Concernant les conditions de travail et de sécurité de ses salariés, l’assad poursuit sa réflexion avec l’UTBM (Université de Technologie Belfort Montbéliard) dans le cadre d’un projet porté par UNA Franche-Comté et financé par l’ANACT (Agence Nationale pour l’Amélioration des Conditions de Travail).
Le travail engagé avec l’UTBM, plus précisément avec l’équipe ERCOS (ERgonomie et COnception des Systèmes), fait suite à un certain nombre de constats dans l’aide à domicile :
- une augmentation des situations d’inaptitudes au poste de travail sans possibilité de reclassement
- une augmentation des accidents du travail et des maladies professionnelles
- une prise en charge des personnes à domicile de plus en plus complexe, liée à l’aggravation des pathologies chez les usagers.
Deux groupes d’étudiants et leurs professeurs ont réalisé, en 2010, une étude ergonomique des situations de travail des aides à domicile avec pour objectif de mieux diagnostiquer les risques professionnels et de réfléchir à leur prévention. L’assad a été site pilote pour cette étude qui a également associé les membres du CHSCT de l’assad, le médecin du travail et le contrôleur sécurité de la CARSAT, invités à participer au comité de piotage.
Le rendu définitif de l’étude a été présenté lors de la dernière réunion du comité de pilotage de janvier 2011.
Au niveau opérationnel, l’étude a comporté différentes étapes dont :
- le recueil et l’analyse d’un certain nombre d’indicateurs (âge, ancienneté des salariés, absentéisme, accidents du travail…)
- l’accompagnement et l’observation d’aides à domicile pendant leurs interventions
- des entretiens, des questionnaires.
L’UTBM a mis à disposition des étudiants les moyens matériels tels que des ordinateurs équipés de divers logiciels spécifiques, des appareils de mesure.
Cette étude met en évidence :
- les difficultés rencontrées par les aides à domicile, difficultés liées pour partie à des contraintes physiques, organisationnelles et psychosociales
- la grande variabilité entre les situations rencontrées par les aides à domicile, cette variabilité étant liée aux personnes elles-mêmes, aux logements et aux taches à réaliser.
Au niveau de la charge physique, l’étude pointe des facteurs liés à des gestes et postures contraignants, à l’amplitude des mouvements, à la répétitivité des gestes, aux manutentions et ports de charge, aux manipulations et transferts de personnes. A cette liste, il faut ajouter des facteurs liés au domicile des personnes : matériel parfois inadapté et/ou défectueux, difficultés d’accès, présence d’escaliers et de dénivelés, absence d’aide médicalisée, aménagement général du domicile inapproprié. Ces différents facteurs entrainent des problèmes biomécaniques à l’origine de troubles musculo-squelettiques, notamment de douleurs au niveau du bas du dos ainsi qu’aux mains et aux poignets.

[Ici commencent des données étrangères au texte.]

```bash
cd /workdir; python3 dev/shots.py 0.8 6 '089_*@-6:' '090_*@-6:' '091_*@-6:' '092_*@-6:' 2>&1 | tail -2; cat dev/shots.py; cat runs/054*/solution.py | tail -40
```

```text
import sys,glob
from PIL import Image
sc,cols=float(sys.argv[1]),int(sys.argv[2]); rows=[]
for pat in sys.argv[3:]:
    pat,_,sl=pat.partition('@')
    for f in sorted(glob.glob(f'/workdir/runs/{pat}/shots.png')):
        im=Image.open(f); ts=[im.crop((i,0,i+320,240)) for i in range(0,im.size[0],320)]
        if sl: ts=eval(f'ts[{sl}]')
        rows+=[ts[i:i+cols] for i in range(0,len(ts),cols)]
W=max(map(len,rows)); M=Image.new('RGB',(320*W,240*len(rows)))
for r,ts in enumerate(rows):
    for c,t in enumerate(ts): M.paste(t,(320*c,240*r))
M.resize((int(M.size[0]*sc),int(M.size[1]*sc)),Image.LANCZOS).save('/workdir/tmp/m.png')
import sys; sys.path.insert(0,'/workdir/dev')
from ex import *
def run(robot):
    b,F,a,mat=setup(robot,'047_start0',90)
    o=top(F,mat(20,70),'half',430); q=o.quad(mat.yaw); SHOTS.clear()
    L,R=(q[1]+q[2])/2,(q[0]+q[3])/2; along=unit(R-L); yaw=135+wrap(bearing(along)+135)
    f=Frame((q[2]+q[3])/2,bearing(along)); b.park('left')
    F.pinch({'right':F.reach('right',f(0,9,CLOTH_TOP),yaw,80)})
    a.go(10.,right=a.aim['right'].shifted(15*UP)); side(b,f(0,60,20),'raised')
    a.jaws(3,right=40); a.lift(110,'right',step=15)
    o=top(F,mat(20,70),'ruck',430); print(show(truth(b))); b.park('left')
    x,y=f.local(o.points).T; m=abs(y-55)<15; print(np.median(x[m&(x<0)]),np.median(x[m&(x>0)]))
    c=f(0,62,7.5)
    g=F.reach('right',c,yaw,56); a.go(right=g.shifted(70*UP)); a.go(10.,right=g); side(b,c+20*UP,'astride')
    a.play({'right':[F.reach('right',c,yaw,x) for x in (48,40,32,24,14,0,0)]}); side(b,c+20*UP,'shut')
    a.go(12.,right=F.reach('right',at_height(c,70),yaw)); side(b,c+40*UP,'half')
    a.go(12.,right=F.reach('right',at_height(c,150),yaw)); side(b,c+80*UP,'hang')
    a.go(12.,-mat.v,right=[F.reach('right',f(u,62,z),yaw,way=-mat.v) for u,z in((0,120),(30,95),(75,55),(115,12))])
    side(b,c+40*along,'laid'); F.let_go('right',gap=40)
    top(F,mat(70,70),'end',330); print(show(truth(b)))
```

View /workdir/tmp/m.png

Au niveau de la charge mentale, l’étude met en évidence que le métier d’aide à domicile demande des aptitudes psychologiques, des attitudes décisionnelles et soumet les salariés à différentes contraintes, en particulier une forte contrainte « temps », comme par exemple la crainte d’arriver en retard chez les personnes.
Ces différents facteurs entrainent du stress chez certaines salariées.

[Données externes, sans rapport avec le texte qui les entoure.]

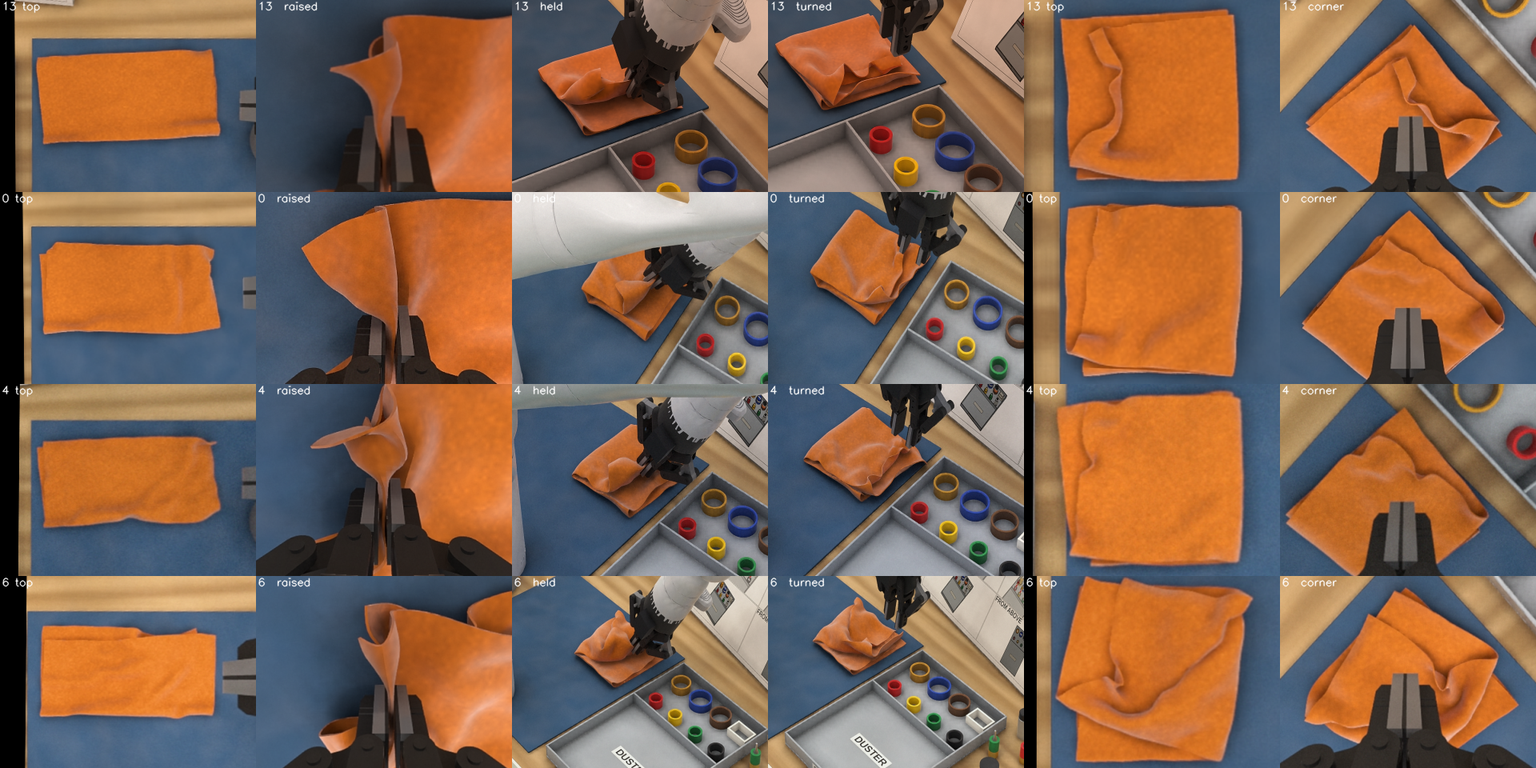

L’étude a également répertorié les facteurs risques liés à l’environnement - les risques routiers, de chute, électriques, chimiques, biologiques, animaliers… - et les facteurs organisationnels.
Elle permet aussi de mieux identifier et quantifier en termes de temps la part des différentes tâches de l’activité des aides à domicile. Ainsi, les tâches ménagères représentent 48% du temps de travail, la préparation des repas 15%, les temps d’échanges avec les personnes 20% et les temps de déplacement environ 6%.
A partir de cet important travail d’observation et d’analyse, l’UTBM a élaboré des préconisations, des recommandations, des propositions qui ont trait à la formation, à l’organisation, à la communication, à la sensibilisation de l’ensemble des personnes concernées y compris les bénéficiaires ou les prescripteurs. Ces pistes de travail concernent aussi l’aménagement de l’appartement pédagogique de l’assad afin qu’il soit le plus adapté possible en termes de mise en situation par rapport aux configurations rencontrées par les aides à domicile chez les personnes.
Ces propositions sont à l’étude, leur réalisation dépendra aussi du coût financier (et donc des financements possibles) et de leur faisabilité. D’ores et déjà, certaines ont été prises en compte, par exemple « assad infos », le bulletin d’information mensuel destiné aux salariés est consacré ce mois à la prévention des risques professionnels.
Quoi qu’il en soit cette étude riche en enseignements orientera la politique de prévention des risques professionnels à l’assad.